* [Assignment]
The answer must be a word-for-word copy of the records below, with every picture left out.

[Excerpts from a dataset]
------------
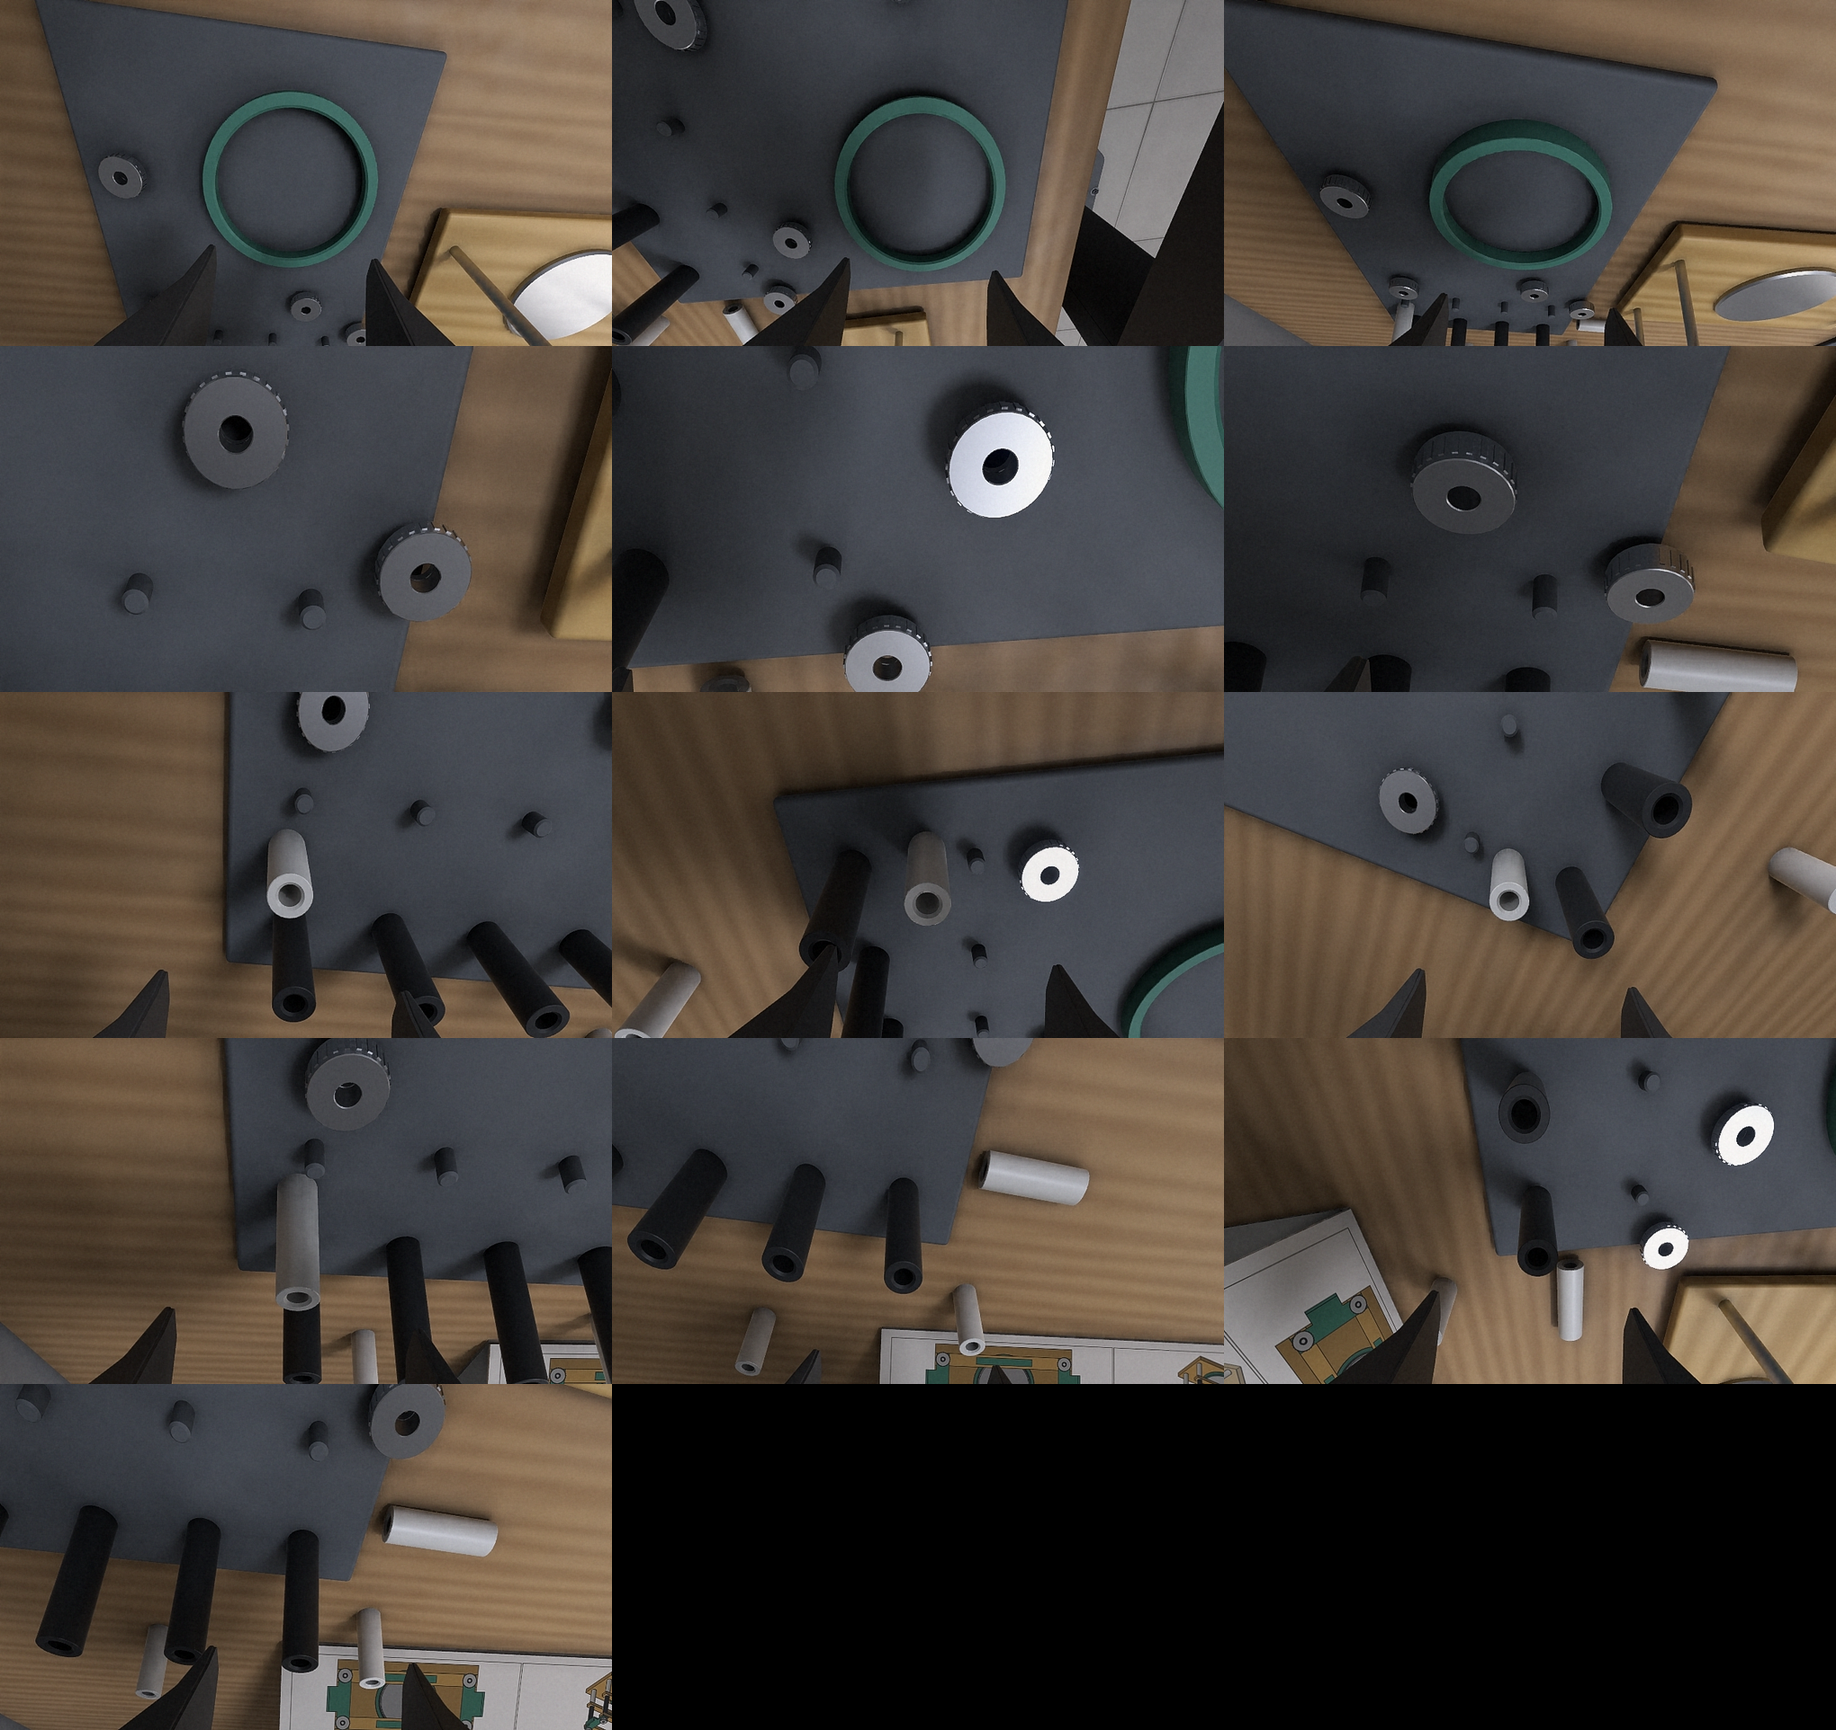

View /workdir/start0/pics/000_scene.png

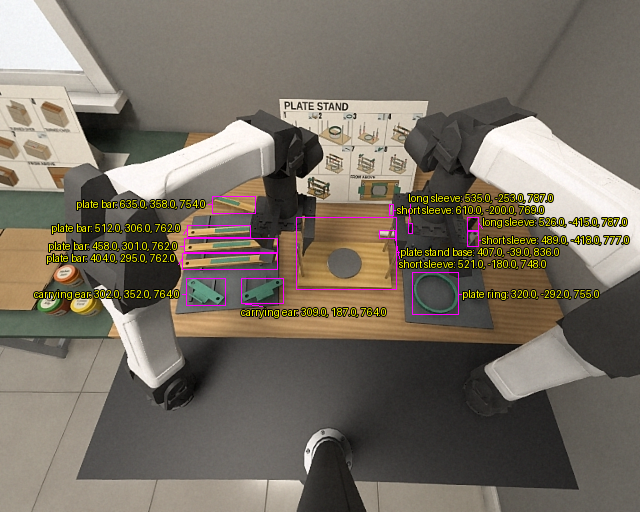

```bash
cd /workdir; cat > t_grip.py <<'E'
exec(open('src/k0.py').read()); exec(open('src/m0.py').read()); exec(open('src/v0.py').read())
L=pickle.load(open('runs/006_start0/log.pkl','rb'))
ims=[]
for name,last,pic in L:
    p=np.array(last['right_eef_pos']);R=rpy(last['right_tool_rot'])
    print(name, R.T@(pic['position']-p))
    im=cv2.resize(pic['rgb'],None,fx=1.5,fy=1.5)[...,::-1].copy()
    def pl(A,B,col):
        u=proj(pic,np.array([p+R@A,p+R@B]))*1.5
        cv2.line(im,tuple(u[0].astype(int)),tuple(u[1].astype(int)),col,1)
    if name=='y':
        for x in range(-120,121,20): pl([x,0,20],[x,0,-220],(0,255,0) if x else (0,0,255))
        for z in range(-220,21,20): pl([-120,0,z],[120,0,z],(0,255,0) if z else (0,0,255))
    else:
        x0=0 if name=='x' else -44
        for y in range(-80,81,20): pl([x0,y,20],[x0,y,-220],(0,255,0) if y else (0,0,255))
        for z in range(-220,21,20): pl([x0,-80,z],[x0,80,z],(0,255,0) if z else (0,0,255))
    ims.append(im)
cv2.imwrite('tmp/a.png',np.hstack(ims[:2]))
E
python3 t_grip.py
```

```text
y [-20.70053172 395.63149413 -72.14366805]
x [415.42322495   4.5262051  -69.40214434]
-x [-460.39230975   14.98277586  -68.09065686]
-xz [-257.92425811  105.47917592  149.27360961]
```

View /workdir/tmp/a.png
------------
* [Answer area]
View /workdir/start0/pics/000_scene.png


```bash
cd /workdir; cat > t_grip.py <<'E'
exec(open('src/k0.py').read()); exec(open('src/m0.py').read()); exec(open('src/v0.py').read())
L=pickle.load(open('runs/006_start0/log.pkl','rb'))
ims=[]
for name,last,pic in L:
    p=np.array(last['right_eef_pos']);R=rpy(last['right_tool_rot'])
    print(name, R.T@(pic['position']-p))
    im=cv2.resize(pic['rgb'],None,fx=1.5,fy=1.5)[...,::-1].copy()
    def pl(A,B,col):
        u=proj(pic,np.array([p+R@A,p+R@B]))*1.5
        cv2.line(im,tuple(u[0].astype(int)),tuple(u[1].astype(int)),col,1)
    if name=='y':
        for x in range(-120,121,20): pl([x,0,20],[x,0,-220],(0,255,0) if x else (0,0,255))
        for z in range(-220,21,20): pl([-120,0,z],[120,0,z],(0,255,0) if z else (0,0,255))
    else:
        x0=0 if name=='x' else -44
        for y in range(-80,81,20): pl([x0,y,20],[x0,y,-220],(0,255,0) if y else (0,0,255))
        for z in range(-220,21,20): pl([x0,-80,z],[x0,80,z],(0,255,0) if z else (0,0,255))
    ims.append(im)
cv2.imwrite('tmp/a.png',np.hstack(ims[:2]))
E
python3 t_grip.py
```

```text
y [-20.70053172 395.63149413 -72.14366805]
x [415.42322495   4.5262051  -69.40214434]
-x [-460.39230975   14.98277586  -68.09065686]
-xz [-257.92425811  105.47917592  149.27360961]
```

View /workdir/tmp/a.png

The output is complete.